Derrida, pre-University essay on Shakespeare, written in 1950.
Writing in red his tutor’s comments and 10 out of 20 mark. © Stanfond University

Post #13 of the Art as Gift project’s reading of Jacques Derrida’s Given Time

The Relationship Between Language and the Gift (GT, 79-81)
Derrida says any definition of language is informed by a certain relationship to the gift being there in advance, it is a relationship that obliges us to think the gift. We also speak of language as a given, one received out of a “fundamental passivity.” Language “gives one to think” but it also:

Steals, spirits away from us, whispers to us, and withdraws the responsibility it seems to inaugurate, it carries off the property of our own thoughts even before we have appropriated them (80)

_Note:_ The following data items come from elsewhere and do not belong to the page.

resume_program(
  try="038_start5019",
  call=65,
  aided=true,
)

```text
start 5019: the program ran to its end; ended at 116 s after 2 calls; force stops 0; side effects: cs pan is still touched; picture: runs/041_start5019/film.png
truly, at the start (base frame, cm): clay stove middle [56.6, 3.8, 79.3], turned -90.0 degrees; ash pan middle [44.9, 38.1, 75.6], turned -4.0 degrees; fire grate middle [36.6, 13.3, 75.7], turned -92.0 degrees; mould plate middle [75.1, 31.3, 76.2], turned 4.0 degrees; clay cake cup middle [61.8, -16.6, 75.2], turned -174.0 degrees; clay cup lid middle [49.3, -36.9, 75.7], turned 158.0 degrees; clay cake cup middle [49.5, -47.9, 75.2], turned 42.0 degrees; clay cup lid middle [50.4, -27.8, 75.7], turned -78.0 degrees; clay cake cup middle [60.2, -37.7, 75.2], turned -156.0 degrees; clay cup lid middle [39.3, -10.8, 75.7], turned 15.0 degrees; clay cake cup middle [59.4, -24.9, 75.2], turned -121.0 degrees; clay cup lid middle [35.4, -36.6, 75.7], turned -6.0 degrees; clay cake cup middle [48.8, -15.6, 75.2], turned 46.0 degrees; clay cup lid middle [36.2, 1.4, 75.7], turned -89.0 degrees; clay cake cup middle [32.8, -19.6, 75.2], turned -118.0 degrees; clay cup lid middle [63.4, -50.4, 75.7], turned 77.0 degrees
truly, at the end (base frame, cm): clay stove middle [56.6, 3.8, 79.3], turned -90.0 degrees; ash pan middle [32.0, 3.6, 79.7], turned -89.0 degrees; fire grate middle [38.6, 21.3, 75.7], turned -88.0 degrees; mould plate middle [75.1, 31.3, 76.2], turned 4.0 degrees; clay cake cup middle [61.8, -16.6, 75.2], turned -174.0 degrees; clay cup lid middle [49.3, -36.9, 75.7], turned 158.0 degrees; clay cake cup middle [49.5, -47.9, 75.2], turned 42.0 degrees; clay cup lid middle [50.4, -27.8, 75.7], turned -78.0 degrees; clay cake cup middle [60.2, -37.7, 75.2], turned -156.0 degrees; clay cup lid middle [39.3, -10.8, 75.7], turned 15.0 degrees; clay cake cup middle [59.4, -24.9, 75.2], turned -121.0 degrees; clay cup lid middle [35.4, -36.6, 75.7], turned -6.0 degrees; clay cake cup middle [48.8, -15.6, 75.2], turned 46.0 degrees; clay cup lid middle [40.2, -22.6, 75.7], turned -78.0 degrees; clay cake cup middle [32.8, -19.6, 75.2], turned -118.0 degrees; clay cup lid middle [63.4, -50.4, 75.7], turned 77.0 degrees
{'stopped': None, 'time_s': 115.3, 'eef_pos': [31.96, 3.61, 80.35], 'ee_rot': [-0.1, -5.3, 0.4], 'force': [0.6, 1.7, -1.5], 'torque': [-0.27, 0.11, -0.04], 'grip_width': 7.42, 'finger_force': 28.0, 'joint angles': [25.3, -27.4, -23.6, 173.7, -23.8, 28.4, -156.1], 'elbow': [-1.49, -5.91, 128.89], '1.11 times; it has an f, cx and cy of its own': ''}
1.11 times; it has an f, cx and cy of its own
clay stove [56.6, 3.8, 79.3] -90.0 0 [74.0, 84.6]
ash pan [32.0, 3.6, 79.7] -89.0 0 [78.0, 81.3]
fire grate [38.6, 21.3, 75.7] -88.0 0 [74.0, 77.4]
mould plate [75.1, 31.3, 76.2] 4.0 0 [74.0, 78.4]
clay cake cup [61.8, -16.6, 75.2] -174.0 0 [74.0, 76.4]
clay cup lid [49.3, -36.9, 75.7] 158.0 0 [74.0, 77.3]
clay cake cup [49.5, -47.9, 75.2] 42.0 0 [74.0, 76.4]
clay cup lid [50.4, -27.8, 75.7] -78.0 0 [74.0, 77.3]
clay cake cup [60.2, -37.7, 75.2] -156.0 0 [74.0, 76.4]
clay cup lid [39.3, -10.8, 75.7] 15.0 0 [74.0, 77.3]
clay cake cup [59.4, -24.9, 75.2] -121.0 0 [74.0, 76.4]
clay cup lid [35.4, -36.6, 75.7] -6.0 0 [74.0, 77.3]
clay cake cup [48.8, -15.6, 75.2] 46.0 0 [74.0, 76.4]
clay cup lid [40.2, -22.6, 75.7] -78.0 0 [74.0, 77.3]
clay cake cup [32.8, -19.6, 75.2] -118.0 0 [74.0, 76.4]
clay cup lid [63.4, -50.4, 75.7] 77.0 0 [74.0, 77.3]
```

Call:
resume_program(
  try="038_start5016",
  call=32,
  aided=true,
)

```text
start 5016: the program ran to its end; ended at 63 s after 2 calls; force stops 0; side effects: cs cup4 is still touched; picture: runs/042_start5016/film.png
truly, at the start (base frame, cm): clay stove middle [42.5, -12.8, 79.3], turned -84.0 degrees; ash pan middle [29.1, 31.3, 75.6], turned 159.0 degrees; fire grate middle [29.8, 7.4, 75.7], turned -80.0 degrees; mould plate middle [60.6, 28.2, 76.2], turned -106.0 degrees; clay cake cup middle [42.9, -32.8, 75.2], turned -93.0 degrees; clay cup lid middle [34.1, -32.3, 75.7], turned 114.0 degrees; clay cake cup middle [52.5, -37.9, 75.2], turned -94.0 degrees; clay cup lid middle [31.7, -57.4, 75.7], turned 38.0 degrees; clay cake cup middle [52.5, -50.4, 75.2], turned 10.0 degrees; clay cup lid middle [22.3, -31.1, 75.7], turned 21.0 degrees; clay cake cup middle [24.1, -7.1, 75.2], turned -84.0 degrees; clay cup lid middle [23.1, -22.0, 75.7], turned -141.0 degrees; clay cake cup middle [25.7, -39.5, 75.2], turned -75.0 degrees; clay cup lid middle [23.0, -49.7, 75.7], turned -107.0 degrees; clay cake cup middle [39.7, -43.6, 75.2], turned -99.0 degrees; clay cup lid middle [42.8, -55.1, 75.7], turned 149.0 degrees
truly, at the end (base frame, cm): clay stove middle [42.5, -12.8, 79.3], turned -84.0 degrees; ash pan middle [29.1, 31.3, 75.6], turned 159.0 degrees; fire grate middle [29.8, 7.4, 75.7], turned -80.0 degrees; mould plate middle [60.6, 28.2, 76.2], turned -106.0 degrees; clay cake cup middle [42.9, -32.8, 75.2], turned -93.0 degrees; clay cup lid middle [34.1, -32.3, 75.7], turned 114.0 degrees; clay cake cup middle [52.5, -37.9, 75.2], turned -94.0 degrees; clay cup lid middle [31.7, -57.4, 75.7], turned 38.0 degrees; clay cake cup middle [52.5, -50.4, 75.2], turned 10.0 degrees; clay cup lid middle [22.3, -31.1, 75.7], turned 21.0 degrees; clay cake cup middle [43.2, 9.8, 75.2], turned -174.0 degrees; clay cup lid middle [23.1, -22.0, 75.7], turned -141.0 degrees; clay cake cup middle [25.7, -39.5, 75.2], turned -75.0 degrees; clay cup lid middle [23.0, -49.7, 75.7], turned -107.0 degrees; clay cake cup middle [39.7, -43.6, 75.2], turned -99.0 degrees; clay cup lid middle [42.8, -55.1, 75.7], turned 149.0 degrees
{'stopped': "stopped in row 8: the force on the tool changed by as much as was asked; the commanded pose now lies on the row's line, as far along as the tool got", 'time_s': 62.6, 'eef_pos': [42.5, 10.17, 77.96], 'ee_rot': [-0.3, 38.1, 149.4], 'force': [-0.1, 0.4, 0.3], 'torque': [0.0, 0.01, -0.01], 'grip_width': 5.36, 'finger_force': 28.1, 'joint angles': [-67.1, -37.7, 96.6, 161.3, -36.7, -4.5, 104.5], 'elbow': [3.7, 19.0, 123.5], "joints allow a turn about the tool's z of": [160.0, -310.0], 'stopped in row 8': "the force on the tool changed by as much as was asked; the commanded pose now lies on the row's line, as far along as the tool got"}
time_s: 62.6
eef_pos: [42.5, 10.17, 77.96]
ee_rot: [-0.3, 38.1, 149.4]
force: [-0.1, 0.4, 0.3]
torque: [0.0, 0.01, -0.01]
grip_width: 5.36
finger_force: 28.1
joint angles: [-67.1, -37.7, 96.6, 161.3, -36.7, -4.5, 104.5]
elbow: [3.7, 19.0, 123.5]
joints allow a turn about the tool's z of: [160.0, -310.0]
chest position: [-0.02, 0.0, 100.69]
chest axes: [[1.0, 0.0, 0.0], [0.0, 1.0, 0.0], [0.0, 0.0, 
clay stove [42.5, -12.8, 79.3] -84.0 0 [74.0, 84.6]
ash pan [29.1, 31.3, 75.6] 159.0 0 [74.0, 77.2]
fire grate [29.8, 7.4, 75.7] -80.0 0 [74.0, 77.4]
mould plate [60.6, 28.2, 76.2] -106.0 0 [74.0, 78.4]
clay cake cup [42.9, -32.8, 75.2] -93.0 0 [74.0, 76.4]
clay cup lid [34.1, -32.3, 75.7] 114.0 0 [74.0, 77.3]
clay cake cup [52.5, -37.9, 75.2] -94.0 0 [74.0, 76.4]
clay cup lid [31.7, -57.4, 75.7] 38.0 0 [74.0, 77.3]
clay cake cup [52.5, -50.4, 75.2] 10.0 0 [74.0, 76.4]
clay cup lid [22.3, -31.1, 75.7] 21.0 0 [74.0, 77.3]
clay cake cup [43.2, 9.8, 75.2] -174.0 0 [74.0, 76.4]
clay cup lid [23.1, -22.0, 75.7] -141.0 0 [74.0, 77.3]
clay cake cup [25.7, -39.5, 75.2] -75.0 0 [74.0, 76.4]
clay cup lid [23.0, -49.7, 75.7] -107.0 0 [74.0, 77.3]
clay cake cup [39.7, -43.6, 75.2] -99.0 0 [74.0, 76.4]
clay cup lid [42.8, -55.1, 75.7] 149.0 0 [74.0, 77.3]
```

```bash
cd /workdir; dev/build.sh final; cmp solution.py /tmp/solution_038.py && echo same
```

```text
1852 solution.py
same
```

The scope of this double capacity of language extends beyond the spoken idiom, “to all textuality in general.”

All semantic ambivalence and the syntactico-semantic problem of giving-taking are not situated only within the words of language or the elements of a textual system. Language is also an example of it, as is any textual determination. In a riposte to structuralism Derrida goes on to say:

One must not … ask oneself, in something close to rapturous wonder, how is it possible that to give and/or to take are said this way or that way in a language, … one must remember first of all that language is … a phenomenon of gift-countergift, of giving-taking—and of exchange. All the difficulties of nomination or writing in the broad sense are also difficulties of self-naming, of self-writing. (81)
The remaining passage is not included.